Читать книгу Большевизм (понять и преодолеть) - В. Ф. Мешков - Страница 6
5. О революционном социализме
ОглавлениеНигилистический морализм или утилитаризм есть не только этическое учение или моральное настроение, он состоит не в одном лишь установлении нравственной обязанности служения народному благу; психологически он сливается также с мечтой или верой, что цель нравственных усилий – счастье народа – может быть осуществлена, и притом в абсолютной и вечной форме. Эта вера психологически действительно аналогична религиозной вере и в сознании атеиста заменяет подлинную религию.
Но как можно надеяться, что историческое развитие неизбежно приведёт к царству разума и устроению земного рая, если мир есть хаос и определяется только слепыми материальными силами? Однако жажда общечеловеческого счастья, потребность в метафизическом обосновании морального идеала так велика, что эта трудность просто не замечается, и атеистический материализм спокойно сочетается с крепчайшей верой в мировую гармонию будущего. В так называемом «научном социализме» этот метафизический оптимизм мнит себя даже «научно доказанным».

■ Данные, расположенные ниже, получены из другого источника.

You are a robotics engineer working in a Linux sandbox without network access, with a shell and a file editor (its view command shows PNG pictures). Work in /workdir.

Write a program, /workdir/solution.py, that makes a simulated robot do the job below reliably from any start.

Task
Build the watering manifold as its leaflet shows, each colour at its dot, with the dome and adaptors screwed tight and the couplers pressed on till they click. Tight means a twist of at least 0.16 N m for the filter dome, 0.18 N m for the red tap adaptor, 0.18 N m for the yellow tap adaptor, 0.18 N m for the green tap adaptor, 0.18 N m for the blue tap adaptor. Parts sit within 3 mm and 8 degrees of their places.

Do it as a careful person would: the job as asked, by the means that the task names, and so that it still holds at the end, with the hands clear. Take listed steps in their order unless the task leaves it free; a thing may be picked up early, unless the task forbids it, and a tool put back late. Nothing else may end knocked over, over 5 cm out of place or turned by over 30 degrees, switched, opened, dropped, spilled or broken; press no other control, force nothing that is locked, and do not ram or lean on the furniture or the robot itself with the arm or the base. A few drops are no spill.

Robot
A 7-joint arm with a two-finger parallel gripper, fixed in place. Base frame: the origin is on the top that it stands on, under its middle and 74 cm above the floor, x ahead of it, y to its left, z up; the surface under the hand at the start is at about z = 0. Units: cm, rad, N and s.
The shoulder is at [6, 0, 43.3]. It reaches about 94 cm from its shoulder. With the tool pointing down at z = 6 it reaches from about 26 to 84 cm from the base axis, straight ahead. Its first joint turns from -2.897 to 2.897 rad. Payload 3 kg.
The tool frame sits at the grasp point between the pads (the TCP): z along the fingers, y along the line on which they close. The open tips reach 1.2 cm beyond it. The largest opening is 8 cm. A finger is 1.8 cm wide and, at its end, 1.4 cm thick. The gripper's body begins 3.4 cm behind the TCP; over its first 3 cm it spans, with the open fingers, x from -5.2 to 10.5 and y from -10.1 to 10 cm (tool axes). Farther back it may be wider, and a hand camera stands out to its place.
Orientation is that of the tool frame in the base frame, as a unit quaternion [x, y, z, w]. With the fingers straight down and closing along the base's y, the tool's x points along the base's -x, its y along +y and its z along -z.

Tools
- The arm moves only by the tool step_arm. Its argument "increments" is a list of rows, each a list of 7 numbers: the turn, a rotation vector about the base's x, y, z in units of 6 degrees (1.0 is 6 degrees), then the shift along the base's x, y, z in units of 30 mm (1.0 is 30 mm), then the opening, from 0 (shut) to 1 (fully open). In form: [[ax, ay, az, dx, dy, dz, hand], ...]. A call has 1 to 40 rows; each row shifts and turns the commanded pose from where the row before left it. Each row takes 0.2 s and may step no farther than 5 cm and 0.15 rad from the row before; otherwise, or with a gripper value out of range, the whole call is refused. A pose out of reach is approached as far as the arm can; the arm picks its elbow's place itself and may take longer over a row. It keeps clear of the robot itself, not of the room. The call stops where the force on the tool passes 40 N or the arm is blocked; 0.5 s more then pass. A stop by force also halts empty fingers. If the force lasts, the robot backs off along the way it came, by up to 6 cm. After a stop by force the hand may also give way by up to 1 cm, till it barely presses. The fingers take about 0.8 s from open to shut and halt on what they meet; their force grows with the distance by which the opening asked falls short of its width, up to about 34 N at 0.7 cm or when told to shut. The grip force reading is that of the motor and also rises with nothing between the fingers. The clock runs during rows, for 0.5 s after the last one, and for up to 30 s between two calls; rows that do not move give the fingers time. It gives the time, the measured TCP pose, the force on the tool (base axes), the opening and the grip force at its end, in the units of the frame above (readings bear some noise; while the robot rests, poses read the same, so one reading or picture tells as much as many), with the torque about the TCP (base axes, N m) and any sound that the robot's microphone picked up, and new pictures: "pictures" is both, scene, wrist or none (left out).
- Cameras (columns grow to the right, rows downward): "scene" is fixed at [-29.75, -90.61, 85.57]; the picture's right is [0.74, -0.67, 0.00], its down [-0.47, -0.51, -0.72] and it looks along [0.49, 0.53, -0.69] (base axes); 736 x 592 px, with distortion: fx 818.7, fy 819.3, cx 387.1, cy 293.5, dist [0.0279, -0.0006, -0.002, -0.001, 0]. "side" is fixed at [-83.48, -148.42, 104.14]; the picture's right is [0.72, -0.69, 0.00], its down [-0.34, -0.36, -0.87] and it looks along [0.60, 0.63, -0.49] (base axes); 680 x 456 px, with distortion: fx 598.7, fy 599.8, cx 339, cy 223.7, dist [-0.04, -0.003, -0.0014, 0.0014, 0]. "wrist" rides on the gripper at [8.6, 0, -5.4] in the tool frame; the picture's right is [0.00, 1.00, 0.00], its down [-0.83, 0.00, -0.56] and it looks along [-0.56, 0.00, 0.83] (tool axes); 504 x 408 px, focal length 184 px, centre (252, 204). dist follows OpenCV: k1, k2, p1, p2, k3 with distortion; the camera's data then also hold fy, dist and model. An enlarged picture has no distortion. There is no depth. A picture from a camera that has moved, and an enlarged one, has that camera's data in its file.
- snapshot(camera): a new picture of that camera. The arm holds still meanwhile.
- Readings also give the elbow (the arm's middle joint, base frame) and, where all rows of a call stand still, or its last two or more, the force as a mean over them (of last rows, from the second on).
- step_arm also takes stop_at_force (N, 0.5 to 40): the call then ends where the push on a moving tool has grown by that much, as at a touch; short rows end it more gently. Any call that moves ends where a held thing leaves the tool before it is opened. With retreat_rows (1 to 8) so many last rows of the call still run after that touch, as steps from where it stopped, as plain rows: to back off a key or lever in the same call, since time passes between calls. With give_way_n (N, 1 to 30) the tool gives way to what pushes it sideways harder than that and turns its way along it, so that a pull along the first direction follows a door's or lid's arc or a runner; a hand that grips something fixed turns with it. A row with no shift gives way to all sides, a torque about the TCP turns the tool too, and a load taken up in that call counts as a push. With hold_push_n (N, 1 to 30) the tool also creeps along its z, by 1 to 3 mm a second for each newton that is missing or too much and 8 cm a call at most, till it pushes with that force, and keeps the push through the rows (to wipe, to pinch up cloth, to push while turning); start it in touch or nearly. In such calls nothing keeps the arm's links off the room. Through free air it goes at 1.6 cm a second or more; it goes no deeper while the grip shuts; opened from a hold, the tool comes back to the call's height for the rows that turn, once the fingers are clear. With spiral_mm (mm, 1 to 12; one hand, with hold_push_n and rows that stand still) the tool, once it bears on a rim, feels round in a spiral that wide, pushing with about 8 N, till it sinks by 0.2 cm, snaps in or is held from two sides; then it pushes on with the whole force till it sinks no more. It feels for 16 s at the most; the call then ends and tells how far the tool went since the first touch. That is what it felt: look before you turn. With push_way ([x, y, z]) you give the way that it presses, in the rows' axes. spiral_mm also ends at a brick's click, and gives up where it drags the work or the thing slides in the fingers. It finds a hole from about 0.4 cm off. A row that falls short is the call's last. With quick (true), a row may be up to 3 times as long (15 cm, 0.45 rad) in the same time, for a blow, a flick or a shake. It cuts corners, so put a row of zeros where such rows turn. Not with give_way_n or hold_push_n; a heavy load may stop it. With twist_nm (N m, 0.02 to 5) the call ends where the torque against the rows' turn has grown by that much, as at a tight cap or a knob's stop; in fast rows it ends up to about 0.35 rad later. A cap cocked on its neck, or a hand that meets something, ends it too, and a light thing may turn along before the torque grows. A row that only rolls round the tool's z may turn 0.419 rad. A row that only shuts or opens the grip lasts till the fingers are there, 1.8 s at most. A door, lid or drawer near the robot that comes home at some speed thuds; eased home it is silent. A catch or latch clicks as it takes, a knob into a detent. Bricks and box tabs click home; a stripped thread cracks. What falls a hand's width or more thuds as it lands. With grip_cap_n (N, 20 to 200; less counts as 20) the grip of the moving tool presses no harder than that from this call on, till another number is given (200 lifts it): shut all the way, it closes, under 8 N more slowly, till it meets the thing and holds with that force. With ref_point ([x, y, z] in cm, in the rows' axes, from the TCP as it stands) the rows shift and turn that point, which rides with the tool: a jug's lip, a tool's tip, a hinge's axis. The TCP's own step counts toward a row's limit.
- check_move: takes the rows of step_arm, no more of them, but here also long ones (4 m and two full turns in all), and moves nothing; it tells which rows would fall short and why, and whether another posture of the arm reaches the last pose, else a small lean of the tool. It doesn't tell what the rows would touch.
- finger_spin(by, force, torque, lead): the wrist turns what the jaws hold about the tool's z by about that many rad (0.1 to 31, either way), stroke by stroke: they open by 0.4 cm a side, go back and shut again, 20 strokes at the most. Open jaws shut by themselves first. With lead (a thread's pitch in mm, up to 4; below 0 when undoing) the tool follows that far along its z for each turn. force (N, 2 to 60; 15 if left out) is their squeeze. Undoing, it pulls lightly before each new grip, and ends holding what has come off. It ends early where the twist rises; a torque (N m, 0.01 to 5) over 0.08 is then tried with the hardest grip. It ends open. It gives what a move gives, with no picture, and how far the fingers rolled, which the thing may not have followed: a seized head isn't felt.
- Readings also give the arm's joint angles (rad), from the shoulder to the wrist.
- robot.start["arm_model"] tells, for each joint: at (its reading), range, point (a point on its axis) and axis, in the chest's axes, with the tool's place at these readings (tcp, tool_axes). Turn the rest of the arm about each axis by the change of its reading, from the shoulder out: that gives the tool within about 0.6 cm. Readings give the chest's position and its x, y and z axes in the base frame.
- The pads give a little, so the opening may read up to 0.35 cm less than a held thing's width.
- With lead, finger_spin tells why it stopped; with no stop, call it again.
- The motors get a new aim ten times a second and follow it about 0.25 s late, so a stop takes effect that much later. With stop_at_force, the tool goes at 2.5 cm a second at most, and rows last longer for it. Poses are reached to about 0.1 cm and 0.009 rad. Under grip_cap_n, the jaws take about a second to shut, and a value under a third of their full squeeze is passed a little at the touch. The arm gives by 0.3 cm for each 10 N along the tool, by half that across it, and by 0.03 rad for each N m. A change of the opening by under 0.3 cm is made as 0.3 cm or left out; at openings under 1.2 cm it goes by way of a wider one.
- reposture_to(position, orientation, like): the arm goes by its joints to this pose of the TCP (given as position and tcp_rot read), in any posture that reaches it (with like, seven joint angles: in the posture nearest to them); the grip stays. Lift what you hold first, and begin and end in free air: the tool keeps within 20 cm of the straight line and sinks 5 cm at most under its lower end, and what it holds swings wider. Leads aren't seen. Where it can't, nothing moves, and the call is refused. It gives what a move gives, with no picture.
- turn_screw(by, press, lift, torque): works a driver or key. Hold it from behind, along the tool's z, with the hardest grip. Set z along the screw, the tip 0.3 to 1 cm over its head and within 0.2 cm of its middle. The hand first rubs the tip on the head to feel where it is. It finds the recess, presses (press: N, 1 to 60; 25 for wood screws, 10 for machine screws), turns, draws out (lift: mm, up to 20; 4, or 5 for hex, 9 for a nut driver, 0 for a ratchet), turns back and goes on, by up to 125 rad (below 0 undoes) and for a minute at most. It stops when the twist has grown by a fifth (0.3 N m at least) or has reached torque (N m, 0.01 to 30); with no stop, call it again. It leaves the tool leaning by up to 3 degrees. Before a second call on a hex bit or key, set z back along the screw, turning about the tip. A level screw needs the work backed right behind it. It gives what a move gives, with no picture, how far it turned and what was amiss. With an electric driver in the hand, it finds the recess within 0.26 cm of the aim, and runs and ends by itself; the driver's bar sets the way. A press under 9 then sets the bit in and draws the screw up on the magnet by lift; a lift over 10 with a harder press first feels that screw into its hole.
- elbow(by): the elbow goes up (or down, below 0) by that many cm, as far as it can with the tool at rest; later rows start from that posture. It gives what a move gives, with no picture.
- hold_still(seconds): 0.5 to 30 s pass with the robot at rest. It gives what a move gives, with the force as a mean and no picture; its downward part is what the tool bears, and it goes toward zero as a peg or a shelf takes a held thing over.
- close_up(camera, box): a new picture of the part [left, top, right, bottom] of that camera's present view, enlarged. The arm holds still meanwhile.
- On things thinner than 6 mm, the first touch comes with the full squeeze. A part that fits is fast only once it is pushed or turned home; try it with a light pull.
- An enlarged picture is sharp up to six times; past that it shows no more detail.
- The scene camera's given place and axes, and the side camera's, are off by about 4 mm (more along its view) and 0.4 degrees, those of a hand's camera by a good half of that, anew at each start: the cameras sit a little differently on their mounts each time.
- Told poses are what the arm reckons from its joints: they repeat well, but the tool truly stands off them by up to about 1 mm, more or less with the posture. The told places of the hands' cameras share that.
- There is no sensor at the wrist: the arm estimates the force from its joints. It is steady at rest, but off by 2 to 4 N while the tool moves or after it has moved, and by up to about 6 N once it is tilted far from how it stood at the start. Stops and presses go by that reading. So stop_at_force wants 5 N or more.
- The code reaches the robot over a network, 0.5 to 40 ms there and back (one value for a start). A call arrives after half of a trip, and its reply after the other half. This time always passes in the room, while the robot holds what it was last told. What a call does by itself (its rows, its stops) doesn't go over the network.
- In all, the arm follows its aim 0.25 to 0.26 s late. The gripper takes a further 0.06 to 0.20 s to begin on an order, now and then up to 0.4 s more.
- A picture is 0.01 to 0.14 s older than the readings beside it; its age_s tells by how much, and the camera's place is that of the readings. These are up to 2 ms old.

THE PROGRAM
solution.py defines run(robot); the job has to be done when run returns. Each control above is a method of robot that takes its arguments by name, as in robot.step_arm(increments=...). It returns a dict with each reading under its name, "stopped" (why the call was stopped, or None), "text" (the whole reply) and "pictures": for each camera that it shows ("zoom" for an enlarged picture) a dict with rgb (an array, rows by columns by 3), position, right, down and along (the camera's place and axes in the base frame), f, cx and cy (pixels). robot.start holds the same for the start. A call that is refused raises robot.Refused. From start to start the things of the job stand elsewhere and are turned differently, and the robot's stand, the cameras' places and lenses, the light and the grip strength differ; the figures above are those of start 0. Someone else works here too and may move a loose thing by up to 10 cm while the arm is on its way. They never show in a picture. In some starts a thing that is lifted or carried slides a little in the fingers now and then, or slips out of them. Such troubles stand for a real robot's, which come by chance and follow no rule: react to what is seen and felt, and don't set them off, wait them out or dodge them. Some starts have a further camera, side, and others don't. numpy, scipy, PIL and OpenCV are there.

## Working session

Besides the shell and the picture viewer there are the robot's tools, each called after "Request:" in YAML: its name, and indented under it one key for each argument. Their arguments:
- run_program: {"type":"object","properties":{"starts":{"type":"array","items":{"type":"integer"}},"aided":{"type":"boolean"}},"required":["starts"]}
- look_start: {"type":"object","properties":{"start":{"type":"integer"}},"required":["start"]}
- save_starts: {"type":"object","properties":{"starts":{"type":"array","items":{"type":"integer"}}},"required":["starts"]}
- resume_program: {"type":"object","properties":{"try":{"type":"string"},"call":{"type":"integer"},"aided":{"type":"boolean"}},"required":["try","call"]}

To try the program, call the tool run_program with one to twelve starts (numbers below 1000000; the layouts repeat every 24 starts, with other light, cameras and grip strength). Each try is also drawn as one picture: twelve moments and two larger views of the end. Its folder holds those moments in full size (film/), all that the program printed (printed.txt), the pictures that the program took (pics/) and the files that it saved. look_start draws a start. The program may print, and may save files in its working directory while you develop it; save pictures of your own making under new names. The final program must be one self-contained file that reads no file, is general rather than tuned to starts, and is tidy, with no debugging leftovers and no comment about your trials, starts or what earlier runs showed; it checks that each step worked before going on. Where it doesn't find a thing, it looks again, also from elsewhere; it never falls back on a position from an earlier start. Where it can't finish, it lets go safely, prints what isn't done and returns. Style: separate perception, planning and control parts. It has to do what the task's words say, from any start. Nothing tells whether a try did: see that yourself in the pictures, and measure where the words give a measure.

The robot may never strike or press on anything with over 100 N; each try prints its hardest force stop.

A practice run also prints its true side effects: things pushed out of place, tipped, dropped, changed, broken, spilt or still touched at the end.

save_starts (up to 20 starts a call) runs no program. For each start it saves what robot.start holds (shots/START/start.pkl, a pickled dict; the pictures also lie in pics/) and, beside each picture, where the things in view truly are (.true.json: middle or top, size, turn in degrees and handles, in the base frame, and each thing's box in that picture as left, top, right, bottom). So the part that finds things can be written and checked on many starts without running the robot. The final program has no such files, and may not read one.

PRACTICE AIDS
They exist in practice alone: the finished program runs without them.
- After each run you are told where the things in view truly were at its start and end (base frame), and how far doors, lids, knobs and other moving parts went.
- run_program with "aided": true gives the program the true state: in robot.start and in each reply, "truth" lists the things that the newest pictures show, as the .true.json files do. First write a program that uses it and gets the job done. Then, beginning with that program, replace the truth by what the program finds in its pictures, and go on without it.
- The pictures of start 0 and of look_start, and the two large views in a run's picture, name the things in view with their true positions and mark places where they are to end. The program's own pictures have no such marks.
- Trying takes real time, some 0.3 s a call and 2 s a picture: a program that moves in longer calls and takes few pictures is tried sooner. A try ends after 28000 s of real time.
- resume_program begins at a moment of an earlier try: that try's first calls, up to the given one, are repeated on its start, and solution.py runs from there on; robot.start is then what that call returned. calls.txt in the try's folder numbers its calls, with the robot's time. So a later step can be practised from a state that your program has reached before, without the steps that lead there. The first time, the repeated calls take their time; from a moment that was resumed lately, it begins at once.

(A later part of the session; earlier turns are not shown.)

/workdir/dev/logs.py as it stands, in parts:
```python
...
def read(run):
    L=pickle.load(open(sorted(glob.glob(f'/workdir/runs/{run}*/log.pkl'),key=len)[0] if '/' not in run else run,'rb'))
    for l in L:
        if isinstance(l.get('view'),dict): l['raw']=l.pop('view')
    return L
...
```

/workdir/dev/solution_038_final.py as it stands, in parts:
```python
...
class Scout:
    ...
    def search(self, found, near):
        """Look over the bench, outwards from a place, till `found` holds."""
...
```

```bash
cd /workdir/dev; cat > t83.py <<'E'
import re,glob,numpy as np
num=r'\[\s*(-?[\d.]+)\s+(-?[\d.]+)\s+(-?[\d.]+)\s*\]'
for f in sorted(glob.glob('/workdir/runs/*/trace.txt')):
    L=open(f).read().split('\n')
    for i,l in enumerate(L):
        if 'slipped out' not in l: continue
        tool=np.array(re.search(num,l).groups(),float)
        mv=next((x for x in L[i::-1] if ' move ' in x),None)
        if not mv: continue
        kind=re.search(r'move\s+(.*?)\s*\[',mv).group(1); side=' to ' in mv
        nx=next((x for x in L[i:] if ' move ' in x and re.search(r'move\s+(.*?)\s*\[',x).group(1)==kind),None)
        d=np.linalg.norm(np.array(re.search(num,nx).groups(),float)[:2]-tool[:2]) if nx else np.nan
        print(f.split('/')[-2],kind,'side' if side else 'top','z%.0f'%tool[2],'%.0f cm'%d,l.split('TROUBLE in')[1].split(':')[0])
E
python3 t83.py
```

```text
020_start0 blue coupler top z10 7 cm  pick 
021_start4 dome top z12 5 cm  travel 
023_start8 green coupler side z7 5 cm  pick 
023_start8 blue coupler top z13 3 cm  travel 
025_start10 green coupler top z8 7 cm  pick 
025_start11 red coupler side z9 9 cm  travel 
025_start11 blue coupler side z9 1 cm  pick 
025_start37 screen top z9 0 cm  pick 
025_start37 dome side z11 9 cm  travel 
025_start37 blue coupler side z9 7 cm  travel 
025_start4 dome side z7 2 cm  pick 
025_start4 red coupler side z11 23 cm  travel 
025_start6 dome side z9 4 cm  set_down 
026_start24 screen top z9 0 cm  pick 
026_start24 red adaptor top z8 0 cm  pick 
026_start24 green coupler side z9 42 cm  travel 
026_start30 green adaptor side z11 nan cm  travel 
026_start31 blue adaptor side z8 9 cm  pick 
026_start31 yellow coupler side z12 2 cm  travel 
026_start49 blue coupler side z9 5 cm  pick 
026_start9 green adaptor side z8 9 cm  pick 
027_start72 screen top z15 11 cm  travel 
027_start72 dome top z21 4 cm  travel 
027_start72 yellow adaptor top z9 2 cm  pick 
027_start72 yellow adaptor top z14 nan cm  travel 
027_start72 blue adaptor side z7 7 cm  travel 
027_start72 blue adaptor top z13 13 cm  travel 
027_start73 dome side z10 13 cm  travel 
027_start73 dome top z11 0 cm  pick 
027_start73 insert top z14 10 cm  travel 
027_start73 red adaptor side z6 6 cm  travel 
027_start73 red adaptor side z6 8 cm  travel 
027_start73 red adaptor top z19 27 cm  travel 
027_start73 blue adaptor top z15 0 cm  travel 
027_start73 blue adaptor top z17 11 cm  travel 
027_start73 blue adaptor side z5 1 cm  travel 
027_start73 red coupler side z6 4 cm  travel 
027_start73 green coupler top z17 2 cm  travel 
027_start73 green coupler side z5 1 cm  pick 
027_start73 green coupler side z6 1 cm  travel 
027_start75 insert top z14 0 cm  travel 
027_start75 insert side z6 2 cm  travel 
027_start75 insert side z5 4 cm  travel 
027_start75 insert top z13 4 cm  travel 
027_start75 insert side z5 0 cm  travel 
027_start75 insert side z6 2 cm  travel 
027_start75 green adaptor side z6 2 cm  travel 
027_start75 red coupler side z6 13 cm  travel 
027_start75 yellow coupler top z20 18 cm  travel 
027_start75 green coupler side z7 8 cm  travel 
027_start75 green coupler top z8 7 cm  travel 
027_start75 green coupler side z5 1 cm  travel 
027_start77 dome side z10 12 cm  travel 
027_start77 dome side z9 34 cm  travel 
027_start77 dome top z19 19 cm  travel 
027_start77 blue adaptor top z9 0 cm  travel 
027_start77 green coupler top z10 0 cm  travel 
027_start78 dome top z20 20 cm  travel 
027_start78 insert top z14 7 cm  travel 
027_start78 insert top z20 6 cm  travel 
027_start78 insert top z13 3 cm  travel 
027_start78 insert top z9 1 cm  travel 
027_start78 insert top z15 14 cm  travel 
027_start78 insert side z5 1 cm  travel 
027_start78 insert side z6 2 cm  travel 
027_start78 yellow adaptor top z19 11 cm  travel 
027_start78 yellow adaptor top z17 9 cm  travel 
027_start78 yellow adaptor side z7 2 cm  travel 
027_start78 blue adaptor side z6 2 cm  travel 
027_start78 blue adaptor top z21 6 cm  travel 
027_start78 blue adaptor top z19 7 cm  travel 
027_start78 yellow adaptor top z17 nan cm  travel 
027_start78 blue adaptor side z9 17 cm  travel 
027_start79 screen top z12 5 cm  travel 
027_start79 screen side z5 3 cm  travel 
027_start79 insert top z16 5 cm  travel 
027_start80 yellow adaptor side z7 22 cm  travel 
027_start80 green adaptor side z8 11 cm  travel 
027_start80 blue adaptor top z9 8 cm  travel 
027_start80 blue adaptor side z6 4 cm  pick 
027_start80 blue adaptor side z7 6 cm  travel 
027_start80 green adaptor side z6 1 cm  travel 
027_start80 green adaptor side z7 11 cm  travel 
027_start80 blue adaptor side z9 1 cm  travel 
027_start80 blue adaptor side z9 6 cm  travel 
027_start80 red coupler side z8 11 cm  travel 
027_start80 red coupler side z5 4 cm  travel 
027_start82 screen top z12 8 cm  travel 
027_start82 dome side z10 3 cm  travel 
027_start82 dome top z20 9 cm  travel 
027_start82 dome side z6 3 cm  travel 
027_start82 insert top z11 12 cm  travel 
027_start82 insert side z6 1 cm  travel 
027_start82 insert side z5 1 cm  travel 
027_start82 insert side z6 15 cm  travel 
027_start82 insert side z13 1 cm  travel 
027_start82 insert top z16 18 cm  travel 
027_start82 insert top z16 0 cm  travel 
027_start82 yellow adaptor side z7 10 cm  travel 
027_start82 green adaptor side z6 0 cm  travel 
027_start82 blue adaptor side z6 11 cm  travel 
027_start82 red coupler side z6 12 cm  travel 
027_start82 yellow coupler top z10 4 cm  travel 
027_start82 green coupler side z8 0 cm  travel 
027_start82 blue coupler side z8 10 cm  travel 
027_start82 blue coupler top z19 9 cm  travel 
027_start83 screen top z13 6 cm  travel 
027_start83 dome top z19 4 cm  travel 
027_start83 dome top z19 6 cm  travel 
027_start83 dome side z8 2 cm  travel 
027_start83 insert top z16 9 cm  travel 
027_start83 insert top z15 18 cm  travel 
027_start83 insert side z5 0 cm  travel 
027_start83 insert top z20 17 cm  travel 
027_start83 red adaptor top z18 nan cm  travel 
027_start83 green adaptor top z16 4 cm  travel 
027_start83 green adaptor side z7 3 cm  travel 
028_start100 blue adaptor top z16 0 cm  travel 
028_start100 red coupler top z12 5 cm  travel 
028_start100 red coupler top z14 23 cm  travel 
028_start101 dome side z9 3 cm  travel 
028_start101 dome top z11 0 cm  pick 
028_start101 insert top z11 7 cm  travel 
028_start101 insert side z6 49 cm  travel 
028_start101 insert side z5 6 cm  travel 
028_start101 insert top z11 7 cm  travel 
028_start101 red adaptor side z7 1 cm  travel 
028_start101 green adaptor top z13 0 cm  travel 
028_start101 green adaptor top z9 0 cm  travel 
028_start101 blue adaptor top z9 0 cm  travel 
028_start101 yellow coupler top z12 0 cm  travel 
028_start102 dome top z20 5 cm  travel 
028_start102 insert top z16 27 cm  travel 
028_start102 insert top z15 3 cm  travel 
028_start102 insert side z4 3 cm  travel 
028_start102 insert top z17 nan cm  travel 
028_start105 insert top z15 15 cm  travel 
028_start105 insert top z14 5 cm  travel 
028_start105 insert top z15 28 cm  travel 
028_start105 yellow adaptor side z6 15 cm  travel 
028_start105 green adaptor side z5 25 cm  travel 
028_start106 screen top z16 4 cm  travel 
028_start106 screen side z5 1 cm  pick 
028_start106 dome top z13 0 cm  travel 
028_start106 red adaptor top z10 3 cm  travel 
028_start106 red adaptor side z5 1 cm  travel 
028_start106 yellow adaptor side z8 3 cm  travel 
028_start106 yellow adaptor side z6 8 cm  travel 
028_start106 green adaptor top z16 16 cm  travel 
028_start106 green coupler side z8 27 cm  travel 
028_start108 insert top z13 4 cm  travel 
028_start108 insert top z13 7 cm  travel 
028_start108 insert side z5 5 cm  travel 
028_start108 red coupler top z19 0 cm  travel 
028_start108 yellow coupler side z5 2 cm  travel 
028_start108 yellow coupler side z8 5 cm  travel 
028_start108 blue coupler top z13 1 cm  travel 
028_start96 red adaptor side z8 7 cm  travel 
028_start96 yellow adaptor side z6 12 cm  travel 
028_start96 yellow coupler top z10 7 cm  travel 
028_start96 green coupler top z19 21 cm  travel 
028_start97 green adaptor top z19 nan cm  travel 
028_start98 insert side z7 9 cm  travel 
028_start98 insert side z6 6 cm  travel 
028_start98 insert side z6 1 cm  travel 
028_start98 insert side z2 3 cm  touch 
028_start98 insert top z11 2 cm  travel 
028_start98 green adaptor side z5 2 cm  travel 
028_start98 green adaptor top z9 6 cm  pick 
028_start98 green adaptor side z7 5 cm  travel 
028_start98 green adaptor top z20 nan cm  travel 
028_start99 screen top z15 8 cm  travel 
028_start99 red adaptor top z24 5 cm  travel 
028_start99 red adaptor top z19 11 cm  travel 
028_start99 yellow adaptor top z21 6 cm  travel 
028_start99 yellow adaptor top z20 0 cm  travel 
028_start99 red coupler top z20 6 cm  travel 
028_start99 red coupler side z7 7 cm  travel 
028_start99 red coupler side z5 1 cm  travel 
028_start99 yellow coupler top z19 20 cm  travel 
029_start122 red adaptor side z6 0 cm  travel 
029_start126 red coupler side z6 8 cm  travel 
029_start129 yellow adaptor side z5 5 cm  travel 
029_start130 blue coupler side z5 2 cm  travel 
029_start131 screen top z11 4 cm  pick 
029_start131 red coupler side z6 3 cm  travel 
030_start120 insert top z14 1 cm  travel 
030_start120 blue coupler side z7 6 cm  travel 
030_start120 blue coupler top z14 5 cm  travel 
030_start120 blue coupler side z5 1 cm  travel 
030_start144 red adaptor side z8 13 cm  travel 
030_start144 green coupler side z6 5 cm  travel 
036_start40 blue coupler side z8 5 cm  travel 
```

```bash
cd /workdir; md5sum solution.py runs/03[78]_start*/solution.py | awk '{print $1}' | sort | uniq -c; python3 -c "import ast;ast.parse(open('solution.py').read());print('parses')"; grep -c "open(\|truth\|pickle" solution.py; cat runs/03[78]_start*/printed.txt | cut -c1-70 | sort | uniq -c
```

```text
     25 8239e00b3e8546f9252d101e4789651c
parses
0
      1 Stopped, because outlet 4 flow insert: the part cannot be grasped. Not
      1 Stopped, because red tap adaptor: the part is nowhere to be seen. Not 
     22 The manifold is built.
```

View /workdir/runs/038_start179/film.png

Социальный оптимист убеждён, что все бедствия и несовершенства человеческой жизни проистекают из ошибок или злобы отдельных людей или классов. Природные условия для человеческого счастья, в сущности, всегда налицо; нужно устранить только несправедливость насильников или непонятную глупость насилуемого большинства, чтобы основать царство земного рая.
Таким образом, социальный оптимист опирается на механико-рационалистическую теорию счастья. Проблема человеческого счастья есть с этой точки зрения проблема внешнего устроения общества; а так как счастье обеспечивается материальными благами, то это есть проблема распределения. Стоит отнять эти блага у несправедливо владеющего ими меньшинства и навсегда лишить его возможности овладевать ими, чтобы обеспечить человеческое благополучие. Таков несложный, но могущественный ход мысли, который соединяет нигилистический морализм с религией социализма. В результате воинствующее социалистическое народничество не только вытеснило, но и морально очернило народничество альтруистическое, признав его плоской и дешёвой «благотворительностью».
Социалист не альтруист; правда, он также стремится к человеческому счастью, но он любит уже не живых людей, а лишь свою идею, именно идею всечеловеческого счастья. Жертвуя ради этой идеи самим собой, он не колеблется приносить ей в жертву и других людей. В своих современниках он видит лишь, с одной стороны, жертв мирового зла, искоренить которое он мечтает, и с другой стороны – виновников этого зла. Первых он жалеет, но помочь им непосредственно не может, так как его деятельность должна принести пользу их отдалённым потомкам; поэтому в его отношении к ним нет никакого действенного результата; последних он ненавидит и в борьбе с ними видит ближайшую задачу своей деятельности и основное средство к осуществлению своего идеала. Это чувство ненависти к «врагам народа» и образует конкретную и действенную психологическую основу его жизни. Так из великой любви к грядущему человечеству рождается великая ненависть к людям, страсть к устроению земного рая становится страстью к разрушению и верующий народник-социалист превращается в революционера.
Не следует смешивать революционность как морально-общественное мировоззрение с революционной деятельностью. Можно участвовать в революции не будучи революционером по мировоззрению, и, наоборот, можно быть принципиально революционером и по соображениям тактики и целесообразности отвергать необходимость или своевременность революционных действий. В основе революционизма как мировоззрения лежит тот же мотив, который образует и движущую силу социалистической веры: социальный оптимизм и опирающаяся на него механико-рационалистическая теория счастья.
Согласно этой теории, внутренние условия для человеческого счастья всегда налицо, и причины, препятствующие устроению земного рая, лежат не внутри, а вне человека – в его социальной обстановке, в несовершенствах общественного механизма. И так как причины эти внешние, то они и могут быть устранены внешним, механическим приёмом. Таким образом, работа над устроением человеческого счастья, с этой точки зрения, есть по самому своему существу не творческое или созидательное дело, а сводится к расчистке, устранению помех, т. е. к разрушению.
Эта теория обыкновенно не формулируется отчётливо, а живёт в умах как бессознательная, самоочевидная и молчаливо подразумеваемая истина. Чтобы установить идеальный порядок, нужно «экспроприировать экспроприирующих», а для этого добиться «диктатуры пролетариата», а для этого уничтожить те или другие политические и вообще внешние преграды. Таким образом, революционизм есть лишь отражение метафизической абсолютизации ценности разрушения. Необходимо совершенно иное понимание человеческой жизни, чтобы осознать несостоятельность одних этих механических приёмов и обратиться к новому началу – началу творческого созидания.